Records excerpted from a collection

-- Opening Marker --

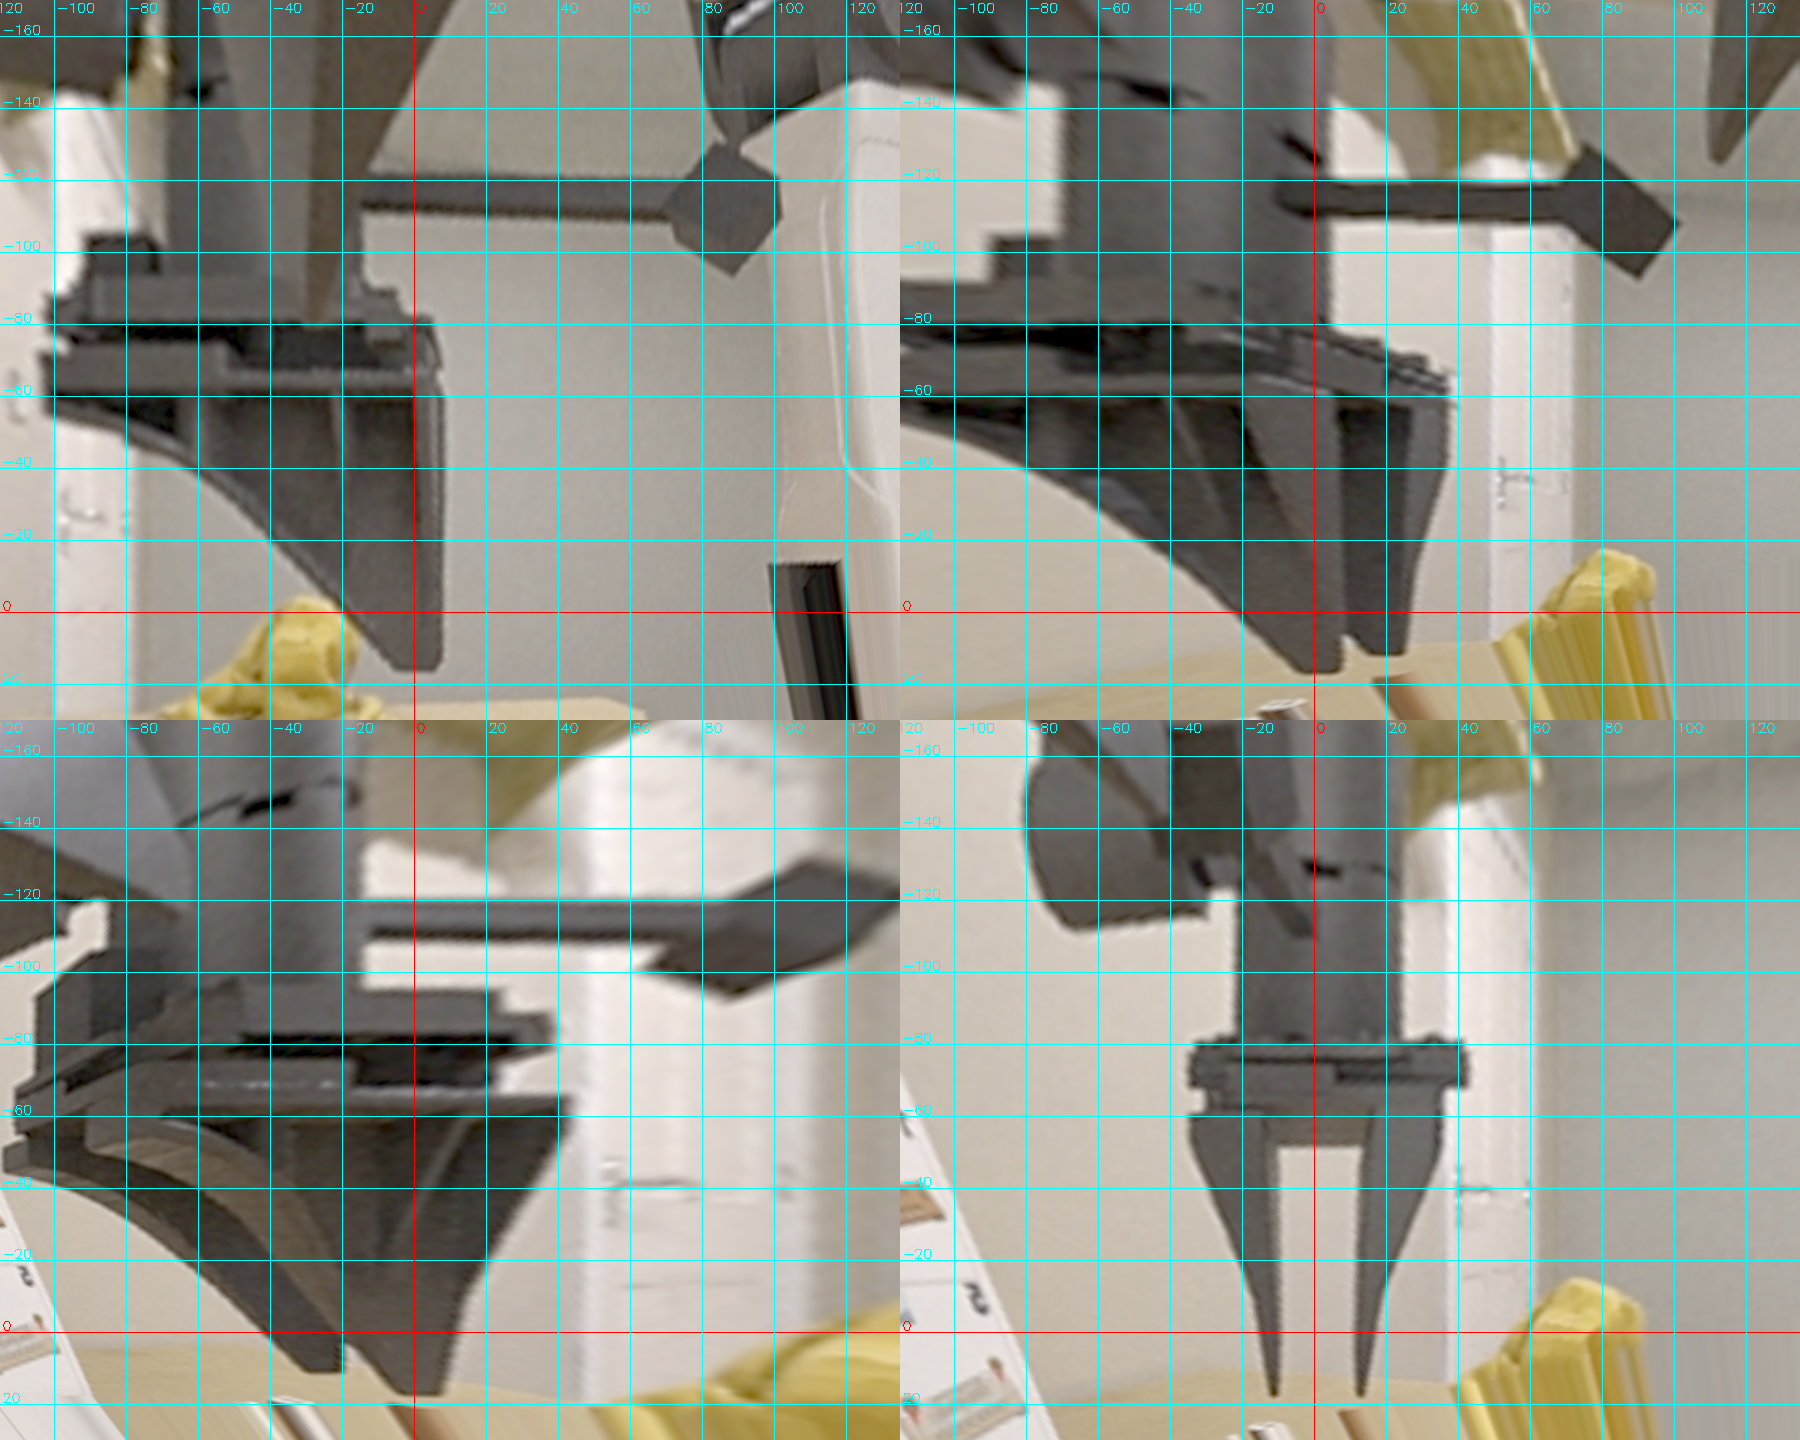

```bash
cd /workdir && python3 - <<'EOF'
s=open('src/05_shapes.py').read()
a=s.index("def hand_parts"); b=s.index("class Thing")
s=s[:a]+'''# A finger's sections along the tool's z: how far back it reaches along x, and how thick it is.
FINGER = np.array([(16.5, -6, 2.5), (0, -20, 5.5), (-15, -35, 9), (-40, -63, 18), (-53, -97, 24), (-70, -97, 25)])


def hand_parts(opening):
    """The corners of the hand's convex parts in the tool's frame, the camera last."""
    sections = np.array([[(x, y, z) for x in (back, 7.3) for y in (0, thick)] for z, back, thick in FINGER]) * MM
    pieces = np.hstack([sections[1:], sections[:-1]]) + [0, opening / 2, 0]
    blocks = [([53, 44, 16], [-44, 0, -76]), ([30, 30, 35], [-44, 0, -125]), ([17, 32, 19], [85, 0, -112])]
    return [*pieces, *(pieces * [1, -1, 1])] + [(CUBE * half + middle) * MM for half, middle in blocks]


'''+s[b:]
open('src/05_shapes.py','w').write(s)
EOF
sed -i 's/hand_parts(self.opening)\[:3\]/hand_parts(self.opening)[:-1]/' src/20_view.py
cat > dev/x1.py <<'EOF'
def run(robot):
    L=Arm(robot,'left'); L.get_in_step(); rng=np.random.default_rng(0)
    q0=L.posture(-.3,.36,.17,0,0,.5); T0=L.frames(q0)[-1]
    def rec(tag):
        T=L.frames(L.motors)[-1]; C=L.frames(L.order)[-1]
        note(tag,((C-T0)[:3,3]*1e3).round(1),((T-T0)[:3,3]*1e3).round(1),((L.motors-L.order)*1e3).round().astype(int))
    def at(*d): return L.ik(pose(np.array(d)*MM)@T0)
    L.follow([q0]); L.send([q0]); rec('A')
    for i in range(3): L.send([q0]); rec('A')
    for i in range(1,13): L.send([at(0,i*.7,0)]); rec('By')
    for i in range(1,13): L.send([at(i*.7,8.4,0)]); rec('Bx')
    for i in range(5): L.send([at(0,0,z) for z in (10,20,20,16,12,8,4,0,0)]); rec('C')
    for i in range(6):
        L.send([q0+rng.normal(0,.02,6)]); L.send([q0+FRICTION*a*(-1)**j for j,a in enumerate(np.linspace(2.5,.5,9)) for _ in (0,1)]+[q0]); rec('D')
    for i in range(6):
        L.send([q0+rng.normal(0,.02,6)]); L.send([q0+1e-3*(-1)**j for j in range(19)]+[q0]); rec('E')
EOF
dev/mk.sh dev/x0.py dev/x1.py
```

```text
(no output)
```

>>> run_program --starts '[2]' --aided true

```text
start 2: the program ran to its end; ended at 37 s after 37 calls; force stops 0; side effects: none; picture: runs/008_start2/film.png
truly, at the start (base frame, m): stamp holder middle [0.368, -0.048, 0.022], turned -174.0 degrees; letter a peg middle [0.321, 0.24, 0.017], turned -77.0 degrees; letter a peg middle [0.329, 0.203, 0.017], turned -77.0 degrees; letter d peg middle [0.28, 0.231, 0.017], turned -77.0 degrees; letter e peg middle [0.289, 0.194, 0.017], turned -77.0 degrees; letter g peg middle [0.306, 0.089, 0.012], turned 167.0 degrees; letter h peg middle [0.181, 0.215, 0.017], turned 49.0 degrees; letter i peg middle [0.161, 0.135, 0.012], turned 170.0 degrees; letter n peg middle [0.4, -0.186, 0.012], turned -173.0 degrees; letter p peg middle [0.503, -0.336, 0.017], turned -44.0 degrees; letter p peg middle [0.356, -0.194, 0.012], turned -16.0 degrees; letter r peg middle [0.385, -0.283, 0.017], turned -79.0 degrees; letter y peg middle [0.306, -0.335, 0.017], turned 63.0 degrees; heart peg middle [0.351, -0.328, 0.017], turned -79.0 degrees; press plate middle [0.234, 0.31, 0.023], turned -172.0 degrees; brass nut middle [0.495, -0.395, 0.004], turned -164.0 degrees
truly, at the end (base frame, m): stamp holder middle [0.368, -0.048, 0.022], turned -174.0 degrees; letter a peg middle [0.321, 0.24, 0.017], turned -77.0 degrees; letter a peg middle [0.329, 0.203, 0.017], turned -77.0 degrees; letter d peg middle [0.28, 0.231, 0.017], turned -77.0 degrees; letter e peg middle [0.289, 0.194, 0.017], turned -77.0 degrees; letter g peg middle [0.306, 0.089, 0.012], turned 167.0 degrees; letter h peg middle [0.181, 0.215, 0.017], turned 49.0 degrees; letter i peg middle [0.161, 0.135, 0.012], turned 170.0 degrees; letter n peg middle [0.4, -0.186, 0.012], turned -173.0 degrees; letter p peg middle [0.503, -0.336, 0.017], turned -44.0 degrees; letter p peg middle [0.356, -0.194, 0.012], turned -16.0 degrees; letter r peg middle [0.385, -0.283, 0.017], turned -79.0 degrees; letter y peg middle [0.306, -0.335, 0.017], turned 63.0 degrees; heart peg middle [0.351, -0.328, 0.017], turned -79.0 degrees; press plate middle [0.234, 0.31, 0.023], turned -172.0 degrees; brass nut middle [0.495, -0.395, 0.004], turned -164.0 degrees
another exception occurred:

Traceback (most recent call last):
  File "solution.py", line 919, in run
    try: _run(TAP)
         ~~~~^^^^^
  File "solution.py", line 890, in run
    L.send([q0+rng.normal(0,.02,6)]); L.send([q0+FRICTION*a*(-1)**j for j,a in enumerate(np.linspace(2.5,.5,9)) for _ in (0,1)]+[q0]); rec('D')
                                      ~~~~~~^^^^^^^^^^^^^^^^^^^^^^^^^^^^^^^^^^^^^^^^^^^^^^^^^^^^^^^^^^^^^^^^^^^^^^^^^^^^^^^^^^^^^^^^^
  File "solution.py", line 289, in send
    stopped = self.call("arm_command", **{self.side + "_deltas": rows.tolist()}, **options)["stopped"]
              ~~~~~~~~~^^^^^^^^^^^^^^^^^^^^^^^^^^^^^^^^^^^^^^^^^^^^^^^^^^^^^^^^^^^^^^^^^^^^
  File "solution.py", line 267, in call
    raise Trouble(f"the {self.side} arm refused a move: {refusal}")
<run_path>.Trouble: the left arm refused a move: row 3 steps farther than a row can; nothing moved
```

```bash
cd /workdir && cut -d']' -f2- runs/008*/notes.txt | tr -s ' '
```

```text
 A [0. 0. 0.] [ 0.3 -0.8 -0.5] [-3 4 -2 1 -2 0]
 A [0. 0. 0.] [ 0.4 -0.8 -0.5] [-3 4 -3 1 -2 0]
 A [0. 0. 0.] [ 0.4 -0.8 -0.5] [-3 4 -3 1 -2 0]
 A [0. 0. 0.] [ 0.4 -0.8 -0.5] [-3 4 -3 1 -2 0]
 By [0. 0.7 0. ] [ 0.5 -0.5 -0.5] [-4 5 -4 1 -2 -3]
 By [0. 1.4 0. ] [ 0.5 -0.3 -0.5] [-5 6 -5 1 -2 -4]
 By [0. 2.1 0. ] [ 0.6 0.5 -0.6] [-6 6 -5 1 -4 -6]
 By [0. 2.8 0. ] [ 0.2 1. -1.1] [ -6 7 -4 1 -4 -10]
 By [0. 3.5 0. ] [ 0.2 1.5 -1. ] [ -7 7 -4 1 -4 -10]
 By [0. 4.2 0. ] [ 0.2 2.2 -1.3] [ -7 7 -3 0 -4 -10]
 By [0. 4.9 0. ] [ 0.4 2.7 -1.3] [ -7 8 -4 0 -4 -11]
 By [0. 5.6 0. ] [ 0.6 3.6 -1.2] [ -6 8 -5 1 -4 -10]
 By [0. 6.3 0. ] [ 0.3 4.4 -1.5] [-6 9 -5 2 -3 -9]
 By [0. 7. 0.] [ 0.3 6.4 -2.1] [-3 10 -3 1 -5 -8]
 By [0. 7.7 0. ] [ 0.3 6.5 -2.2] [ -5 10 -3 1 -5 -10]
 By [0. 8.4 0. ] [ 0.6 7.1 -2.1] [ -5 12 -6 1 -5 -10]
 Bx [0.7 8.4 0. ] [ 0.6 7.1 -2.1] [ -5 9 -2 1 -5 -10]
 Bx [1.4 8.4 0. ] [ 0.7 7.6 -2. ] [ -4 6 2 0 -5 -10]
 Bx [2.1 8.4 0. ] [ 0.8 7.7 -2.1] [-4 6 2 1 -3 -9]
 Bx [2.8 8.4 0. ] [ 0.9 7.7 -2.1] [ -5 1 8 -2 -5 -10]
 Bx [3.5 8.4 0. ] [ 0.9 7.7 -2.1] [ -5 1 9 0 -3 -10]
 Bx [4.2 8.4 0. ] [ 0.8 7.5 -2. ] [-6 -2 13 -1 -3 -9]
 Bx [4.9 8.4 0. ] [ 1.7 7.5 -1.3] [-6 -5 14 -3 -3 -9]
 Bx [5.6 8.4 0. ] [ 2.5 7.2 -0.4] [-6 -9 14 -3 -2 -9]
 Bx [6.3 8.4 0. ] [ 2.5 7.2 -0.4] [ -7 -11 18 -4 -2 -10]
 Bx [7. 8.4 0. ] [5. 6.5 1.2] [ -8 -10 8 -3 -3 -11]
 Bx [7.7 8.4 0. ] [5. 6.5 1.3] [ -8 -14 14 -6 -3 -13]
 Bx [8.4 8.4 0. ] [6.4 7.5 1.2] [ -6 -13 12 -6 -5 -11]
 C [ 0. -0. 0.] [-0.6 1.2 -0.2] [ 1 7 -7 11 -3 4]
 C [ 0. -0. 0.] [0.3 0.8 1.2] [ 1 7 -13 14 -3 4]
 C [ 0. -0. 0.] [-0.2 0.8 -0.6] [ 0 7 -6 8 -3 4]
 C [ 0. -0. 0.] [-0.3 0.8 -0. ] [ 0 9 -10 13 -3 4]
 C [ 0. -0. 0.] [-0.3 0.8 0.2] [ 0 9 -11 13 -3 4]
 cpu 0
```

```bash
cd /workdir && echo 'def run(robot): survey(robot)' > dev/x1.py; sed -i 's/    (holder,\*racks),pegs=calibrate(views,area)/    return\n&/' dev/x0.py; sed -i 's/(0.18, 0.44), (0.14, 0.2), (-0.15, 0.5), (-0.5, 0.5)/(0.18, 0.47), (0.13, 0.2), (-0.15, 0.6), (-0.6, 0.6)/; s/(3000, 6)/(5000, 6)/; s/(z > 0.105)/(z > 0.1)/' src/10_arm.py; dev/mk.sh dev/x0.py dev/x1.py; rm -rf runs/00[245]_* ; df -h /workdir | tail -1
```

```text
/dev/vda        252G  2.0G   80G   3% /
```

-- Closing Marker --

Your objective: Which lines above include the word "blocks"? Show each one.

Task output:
    blocks = [([53, 44, 16], [-44, 0, -76]), ([30, 30, 35], [-44, 0, -125]), ([17, 32, 19], [85, 0, -112])]
    return [*pieces, *(pieces * [1, -1, 1])] + [(CUBE * half + middle) * MM for half, middle in blocks]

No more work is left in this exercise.